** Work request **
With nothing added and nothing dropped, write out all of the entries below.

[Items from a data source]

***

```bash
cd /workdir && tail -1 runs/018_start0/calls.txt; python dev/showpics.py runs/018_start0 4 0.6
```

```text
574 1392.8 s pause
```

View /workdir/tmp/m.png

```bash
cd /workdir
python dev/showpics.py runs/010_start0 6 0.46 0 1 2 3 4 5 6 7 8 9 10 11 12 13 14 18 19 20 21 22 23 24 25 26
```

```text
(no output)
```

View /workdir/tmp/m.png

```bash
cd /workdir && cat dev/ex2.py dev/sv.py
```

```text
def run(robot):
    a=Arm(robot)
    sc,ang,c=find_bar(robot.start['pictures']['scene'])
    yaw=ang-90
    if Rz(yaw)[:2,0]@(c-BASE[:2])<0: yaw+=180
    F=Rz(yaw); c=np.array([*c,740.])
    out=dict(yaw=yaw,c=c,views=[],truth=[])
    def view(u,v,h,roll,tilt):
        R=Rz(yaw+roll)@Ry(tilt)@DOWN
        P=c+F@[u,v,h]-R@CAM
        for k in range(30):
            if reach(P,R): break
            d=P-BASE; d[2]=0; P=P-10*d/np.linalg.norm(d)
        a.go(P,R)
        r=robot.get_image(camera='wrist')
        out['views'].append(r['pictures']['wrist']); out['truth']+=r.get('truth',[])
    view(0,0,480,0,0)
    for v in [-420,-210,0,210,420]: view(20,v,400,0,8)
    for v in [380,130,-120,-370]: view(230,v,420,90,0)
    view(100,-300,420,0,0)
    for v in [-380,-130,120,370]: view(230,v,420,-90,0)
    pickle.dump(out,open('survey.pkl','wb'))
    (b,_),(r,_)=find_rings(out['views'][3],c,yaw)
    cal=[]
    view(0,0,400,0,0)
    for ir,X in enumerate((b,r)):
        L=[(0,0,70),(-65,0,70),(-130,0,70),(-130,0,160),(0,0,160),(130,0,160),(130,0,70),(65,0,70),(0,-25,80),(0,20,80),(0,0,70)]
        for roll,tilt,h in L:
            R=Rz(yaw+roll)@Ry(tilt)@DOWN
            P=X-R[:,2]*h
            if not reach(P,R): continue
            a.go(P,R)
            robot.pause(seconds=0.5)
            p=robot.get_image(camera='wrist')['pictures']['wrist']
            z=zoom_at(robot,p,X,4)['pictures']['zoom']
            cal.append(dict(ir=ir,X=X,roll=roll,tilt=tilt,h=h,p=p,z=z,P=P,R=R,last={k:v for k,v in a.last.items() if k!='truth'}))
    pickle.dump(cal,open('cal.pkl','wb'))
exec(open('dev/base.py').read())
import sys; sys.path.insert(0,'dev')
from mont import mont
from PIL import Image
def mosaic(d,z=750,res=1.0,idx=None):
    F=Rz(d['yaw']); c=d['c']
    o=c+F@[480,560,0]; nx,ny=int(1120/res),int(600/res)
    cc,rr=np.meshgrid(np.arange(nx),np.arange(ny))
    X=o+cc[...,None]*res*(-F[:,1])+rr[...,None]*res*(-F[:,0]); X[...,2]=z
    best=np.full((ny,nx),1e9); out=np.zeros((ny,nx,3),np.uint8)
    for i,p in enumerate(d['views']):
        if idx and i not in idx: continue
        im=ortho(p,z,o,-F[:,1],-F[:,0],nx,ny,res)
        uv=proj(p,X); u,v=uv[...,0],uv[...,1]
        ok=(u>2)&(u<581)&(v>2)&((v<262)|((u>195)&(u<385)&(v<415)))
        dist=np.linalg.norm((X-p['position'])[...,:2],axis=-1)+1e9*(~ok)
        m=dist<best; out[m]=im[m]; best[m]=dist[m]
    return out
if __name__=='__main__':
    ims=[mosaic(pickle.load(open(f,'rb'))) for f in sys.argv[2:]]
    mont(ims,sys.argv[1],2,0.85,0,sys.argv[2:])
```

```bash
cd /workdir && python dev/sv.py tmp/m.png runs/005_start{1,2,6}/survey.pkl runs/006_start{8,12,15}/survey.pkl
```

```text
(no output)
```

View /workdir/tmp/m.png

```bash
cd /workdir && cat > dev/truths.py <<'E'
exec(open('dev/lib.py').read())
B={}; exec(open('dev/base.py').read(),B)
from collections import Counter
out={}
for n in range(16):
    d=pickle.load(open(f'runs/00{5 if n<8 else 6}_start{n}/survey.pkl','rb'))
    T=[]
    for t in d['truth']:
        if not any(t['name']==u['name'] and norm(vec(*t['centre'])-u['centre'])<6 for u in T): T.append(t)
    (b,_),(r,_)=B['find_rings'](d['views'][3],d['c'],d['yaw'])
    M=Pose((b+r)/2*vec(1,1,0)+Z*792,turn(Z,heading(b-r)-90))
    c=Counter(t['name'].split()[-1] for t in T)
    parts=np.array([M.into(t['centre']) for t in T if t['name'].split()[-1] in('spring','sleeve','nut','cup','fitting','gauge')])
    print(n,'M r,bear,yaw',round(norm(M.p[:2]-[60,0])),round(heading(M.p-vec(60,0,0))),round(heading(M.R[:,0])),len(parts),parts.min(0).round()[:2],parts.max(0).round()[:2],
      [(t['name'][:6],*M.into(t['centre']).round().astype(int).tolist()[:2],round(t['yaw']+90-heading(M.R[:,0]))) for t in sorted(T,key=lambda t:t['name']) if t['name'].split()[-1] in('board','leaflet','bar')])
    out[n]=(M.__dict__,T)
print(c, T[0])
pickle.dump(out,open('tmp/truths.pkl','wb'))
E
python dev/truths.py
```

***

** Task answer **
```bash
cd /workdir && tail -1 runs/018_start0/calls.txt; python dev/showpics.py runs/018_start0 4 0.6
```

```text
574 1392.8 s pause
```

View /workdir/tmp/m.png

```bash
cd /workdir
python dev/showpics.py runs/010_start0 6 0.46 0 1 2 3 4 5 6 7 8 9 10 11 12 13 14 18 19 20 21 22 23 24 25 26
```

```text
(no output)
```

View /workdir/tmp/m.png

```bash
cd /workdir && cat dev/ex2.py dev/sv.py
```

```text
def run(robot):
    a=Arm(robot)
    sc,ang,c=find_bar(robot.start['pictures']['scene'])
    yaw=ang-90
    if Rz(yaw)[:2,0]@(c-BASE[:2])<0: yaw+=180
    F=Rz(yaw); c=np.array([*c,740.])
    out=dict(yaw=yaw,c=c,views=[],truth=[])
    def view(u,v,h,roll,tilt):
        R=Rz(yaw+roll)@Ry(tilt)@DOWN
        P=c+F@[u,v,h]-R@CAM
        for k in range(30):
            if reach(P,R): break
            d=P-BASE; d[2]=0; P=P-10*d/np.linalg.norm(d)
        a.go(P,R)
        r=robot.get_image(camera='wrist')
        out['views'].append(r['pictures']['wrist']); out['truth']+=r.get('truth',[])
    view(0,0,480,0,0)
    for v in [-420,-210,0,210,420]: view(20,v,400,0,8)
    for v in [380,130,-120,-370]: view(230,v,420,90,0)
    view(100,-300,420,0,0)
    for v in [-380,-130,120,370]: view(230,v,420,-90,0)
    pickle.dump(out,open('survey.pkl','wb'))
    (b,_),(r,_)=find_rings(out['views'][3],c,yaw)
    cal=[]
    view(0,0,400,0,0)
    for ir,X in enumerate((b,r)):
        L=[(0,0,70),(-65,0,70),(-130,0,70),(-130,0,160),(0,0,160),(130,0,160),(130,0,70),(65,0,70),(0,-25,80),(0,20,80),(0,0,70)]
        for roll,tilt,h in L:
            R=Rz(yaw+roll)@Ry(tilt)@DOWN
            P=X-R[:,2]*h
            if not reach(P,R): continue
            a.go(P,R)
            robot.pause(seconds=0.5)
            p=robot.get_image(camera='wrist')['pictures']['wrist']
            z=zoom_at(robot,p,X,4)['pictures']['zoom']
            cal.append(dict(ir=ir,X=X,roll=roll,tilt=tilt,h=h,p=p,z=z,P=P,R=R,last={k:v for k,v in a.last.items() if k!='truth'}))
    pickle.dump(cal,open('cal.pkl','wb'))
exec(open('dev/base.py').read())
import sys; sys.path.insert(0,'dev')
from mont import mont
from PIL import Image
def mosaic(d,z=750,res=1.0,idx=None):
    F=Rz(d['yaw']); c=d['c']
    o=c+F@[480,560,0]; nx,ny=int(1120/res),int(600/res)
    cc,rr=np.meshgrid(np.arange(nx),np.arange(ny))
    X=o+cc[...,None]*res*(-F[:,1])+rr[...,None]*res*(-F[:,0]); X[...,2]=z
    best=np.full((ny,nx),1e9); out=np.zeros((ny,nx,3),np.uint8)
    for i,p in enumerate(d['views']):
        if idx and i not in idx: continue
        im=ortho(p,z,o,-F[:,1],-F[:,0],nx,ny,res)
        uv=proj(p,X); u,v=uv[...,0],uv[...,1]
        ok=(u>2)&(u<581)&(v>2)&((v<262)|((u>195)&(u<385)&(v<415)))
        dist=np.linalg.norm((X-p['position'])[...,:2],axis=-1)+1e9*(~ok)
        m=dist<best; out[m]=im[m]; best[m]=dist[m]
    return out
if __name__=='__main__':
    ims=[mosaic(pickle.load(open(f,'rb'))) for f in sys.argv[2:]]
    mont(ims,sys.argv[1],2,0.85,0,sys.argv[2:])
```

```bash
cd /workdir && python dev/sv.py tmp/m.png runs/005_start{1,2,6}/survey.pkl runs/006_start{8,12,15}/survey.pkl
```

```text
(no output)
```

View /workdir/tmp/m.png

```bash
cd /workdir && cat > dev/truths.py <<'E'
exec(open('dev/lib.py').read())
B={}; exec(open('dev/base.py').read(),B)
from collections import Counter
out={}
for n in range(16):
    d=pickle.load(open(f'runs/00{5 if n<8 else 6}_start{n}/survey.pkl','rb'))
    T=[]
    for t in d['truth']:
        if not any(t['name']==u['name'] and norm(vec(*t['centre'])-u['centre'])<6 for u in T): T.append(t)
    (b,_),(r,_)=B['find_rings'](d['views'][3],d['c'],d['yaw'])
    M=Pose((b+r)/2*vec(1,1,0)+Z*792,turn(Z,heading(b-r)-90))
    c=Counter(t['name'].split()[-1] for t in T)
    parts=np.array([M.into(t['centre']) for t in T if t['name'].split()[-1] in('spring','sleeve','nut','cup','fitting','gauge')])
    print(n,'M r,bear,yaw',round(norm(M.p[:2]-[60,0])),round(heading(M.p-vec(60,0,0))),round(heading(M.R[:,0])),len(parts),parts.min(0).round()[:2],parts.max(0).round()[:2],
      [(t['name'][:6],*M.into(t['centre']).round().astype(int).tolist()[:2],round(t['yaw']+90-heading(M.R[:,0]))) for t in sorted(T,key=lambda t:t['name']) if t['name'].split()[-1] in('board','leaflet','bar')])
    out[n]=(M.__dict__,T)
print(c, T[0])
pickle.dump(out,open('tmp/truths.pkl','wb'))
E
python dev/truths.py
```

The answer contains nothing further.